Description
Si el hardcore de los noventa tuvo una vertiente dedicada a romper sus propias reglas, Breach fue una de sus expresiones más radicales. “It’s Me God”, publicado en 1997, representa el momento en que la banda sueca llevó su sonido a una dimensión completamente personal, construyendo un álbum que desafiaba las fronteras entre hardcore, metal, noise rock y post-hardcore mucho antes de que esas etiquetas comenzaran a mezclarse con naturalidad.
Procedentes de la misma escena escandinava que produciría algunas de las propuestas más innovadoras del hardcore europeo, Breach nunca mostró interés por la velocidad constante ni por las estructuras convencionales.

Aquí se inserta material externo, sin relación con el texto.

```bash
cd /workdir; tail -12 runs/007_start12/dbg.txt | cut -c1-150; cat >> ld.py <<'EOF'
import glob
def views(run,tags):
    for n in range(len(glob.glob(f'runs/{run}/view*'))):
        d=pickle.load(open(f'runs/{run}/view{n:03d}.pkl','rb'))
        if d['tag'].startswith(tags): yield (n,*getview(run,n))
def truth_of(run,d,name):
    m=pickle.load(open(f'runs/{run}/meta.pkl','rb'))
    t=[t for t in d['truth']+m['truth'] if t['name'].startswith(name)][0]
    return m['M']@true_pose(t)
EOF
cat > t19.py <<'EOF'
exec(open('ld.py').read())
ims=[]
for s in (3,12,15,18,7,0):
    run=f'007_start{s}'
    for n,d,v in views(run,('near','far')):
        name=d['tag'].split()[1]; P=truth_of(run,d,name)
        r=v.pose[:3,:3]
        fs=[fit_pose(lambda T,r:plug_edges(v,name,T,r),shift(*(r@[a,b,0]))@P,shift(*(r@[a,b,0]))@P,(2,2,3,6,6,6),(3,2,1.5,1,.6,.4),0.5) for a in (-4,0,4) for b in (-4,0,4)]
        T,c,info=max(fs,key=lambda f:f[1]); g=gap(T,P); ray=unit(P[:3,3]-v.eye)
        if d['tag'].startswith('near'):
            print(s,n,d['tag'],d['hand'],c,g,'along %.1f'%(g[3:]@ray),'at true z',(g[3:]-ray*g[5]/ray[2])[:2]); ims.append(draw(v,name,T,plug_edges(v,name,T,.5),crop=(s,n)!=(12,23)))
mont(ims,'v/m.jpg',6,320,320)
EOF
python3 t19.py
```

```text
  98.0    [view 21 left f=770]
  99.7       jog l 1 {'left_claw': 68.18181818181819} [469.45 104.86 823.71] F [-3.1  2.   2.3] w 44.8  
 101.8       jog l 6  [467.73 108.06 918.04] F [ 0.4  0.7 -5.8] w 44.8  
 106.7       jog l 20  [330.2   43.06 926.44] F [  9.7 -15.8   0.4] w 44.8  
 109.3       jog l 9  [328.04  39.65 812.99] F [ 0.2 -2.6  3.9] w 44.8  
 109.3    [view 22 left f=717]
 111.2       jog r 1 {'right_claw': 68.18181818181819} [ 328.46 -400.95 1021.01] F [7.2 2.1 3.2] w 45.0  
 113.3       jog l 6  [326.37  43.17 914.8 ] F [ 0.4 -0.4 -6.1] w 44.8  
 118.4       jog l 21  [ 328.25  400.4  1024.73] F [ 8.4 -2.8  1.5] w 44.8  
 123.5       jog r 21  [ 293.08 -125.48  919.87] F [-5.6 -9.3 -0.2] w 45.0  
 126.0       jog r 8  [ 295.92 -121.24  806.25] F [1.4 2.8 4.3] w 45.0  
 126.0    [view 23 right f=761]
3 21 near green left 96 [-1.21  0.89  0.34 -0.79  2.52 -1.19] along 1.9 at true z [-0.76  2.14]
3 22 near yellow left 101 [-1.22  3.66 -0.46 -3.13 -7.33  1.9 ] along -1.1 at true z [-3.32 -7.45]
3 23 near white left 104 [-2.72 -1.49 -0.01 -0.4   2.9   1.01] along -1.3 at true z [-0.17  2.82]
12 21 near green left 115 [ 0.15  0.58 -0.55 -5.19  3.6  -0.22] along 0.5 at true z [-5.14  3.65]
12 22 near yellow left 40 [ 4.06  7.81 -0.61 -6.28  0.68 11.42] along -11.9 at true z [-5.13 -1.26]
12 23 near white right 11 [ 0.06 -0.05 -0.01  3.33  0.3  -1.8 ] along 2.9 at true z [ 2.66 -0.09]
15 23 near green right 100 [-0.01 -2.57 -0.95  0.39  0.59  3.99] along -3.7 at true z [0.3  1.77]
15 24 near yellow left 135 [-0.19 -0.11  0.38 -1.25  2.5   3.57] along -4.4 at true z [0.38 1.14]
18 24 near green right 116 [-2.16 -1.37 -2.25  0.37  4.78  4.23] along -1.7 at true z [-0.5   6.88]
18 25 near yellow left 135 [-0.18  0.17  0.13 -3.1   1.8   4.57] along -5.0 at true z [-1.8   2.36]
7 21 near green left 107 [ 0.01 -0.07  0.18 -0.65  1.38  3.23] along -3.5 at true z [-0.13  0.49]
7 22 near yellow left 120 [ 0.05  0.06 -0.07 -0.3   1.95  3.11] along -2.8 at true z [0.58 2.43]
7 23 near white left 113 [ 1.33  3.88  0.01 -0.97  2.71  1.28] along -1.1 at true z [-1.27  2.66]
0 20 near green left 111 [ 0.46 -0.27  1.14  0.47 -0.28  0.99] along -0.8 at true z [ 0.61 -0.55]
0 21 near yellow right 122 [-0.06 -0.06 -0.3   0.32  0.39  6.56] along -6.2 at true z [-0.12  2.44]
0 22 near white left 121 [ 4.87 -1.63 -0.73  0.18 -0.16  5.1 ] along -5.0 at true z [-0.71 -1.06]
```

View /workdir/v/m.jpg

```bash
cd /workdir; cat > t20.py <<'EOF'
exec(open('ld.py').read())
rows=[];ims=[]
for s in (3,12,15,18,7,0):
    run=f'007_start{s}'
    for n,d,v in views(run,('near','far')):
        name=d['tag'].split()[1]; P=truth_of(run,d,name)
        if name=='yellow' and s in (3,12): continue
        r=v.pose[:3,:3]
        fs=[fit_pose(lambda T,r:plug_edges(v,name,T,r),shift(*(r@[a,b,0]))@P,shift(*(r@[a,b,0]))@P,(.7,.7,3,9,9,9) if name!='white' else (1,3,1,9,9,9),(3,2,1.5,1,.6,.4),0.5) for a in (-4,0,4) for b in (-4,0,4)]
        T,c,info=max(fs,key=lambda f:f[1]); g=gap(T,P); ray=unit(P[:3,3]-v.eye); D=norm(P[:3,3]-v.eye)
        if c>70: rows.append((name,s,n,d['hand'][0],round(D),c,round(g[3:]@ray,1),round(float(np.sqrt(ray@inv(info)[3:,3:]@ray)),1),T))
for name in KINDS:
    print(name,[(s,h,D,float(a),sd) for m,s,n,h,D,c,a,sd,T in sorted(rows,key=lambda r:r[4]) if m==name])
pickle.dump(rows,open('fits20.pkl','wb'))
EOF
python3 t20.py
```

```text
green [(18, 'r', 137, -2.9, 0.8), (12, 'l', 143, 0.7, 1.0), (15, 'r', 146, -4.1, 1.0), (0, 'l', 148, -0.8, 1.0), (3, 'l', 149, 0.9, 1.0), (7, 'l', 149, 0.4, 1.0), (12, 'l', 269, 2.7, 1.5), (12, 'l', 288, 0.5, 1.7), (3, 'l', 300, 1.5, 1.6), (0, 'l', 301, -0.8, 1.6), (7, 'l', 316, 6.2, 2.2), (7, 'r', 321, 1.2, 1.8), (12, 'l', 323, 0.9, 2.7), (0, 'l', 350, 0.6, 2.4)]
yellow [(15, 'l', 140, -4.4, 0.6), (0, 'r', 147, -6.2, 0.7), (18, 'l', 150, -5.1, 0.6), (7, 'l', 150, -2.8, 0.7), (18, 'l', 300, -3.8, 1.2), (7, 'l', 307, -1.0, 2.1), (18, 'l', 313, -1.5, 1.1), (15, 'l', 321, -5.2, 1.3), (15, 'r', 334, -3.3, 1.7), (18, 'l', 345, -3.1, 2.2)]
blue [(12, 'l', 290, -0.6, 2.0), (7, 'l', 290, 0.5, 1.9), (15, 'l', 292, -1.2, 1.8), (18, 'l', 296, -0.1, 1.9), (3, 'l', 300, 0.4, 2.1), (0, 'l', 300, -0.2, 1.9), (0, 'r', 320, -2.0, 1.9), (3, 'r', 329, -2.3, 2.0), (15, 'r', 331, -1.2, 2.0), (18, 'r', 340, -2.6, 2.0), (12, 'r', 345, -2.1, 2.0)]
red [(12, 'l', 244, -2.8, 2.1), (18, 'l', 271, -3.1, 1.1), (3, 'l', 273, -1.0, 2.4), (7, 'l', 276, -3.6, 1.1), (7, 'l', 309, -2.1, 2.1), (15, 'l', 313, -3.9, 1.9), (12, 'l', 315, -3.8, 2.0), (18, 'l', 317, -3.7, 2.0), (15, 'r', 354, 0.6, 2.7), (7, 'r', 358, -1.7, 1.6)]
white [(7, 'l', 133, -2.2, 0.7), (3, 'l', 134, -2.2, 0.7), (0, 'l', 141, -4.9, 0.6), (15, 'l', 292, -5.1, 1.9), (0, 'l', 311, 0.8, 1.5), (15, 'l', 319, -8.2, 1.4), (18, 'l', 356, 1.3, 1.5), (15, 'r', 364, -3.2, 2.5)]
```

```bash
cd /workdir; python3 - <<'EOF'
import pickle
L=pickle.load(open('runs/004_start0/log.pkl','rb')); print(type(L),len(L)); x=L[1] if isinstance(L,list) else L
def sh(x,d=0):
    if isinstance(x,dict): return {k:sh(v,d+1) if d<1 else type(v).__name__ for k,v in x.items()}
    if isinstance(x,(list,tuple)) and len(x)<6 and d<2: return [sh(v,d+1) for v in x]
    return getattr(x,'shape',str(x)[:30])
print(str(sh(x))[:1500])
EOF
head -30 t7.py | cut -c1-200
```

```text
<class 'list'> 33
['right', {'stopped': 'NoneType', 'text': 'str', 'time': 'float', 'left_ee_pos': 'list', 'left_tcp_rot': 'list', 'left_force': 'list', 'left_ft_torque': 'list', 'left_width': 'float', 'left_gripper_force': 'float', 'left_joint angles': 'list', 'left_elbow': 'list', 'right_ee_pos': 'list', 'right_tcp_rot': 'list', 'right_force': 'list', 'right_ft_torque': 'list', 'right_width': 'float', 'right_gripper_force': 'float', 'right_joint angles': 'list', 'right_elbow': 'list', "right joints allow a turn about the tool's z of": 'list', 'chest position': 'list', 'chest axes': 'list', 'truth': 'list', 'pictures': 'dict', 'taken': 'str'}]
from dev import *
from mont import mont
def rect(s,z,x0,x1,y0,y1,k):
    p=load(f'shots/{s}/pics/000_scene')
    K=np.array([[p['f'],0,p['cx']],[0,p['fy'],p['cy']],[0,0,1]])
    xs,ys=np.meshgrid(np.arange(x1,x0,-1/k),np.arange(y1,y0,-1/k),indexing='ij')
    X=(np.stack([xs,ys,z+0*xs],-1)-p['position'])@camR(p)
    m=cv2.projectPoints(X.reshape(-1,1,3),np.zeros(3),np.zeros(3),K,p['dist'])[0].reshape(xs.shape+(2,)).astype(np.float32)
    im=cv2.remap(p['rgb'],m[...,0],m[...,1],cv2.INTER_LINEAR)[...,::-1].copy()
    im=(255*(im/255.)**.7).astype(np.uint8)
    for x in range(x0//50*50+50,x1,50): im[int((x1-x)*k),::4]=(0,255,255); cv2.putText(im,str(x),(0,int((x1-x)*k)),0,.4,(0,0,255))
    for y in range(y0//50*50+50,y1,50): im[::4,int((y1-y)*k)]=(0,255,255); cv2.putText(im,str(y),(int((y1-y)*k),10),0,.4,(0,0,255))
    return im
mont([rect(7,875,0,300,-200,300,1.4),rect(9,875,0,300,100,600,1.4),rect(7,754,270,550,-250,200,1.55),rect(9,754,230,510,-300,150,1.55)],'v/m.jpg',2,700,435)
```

En “It’s Me God” las canciones avanzan como organismos impredecibles, alternando pasajes de tensión sofocante, explosiones de violencia sonora y momentos de inquietante calma. Cada cambio parece diseñado para mantener al oyente permanentemente fuera de equilibrio.
La interpretación vocal de Tomas Liljedahl resulta fundamental para el impacto del álbum. Sus gritos no funcionan simplemente como vehículo de agresividad; transmiten desesperación, paranoia y una intensidad emocional que convierte cada canción en una experiencia física. A su alrededor, las guitarras construyen paisajes densos y angulares que deben tanto al noise rock como al hardcore más abrasivo.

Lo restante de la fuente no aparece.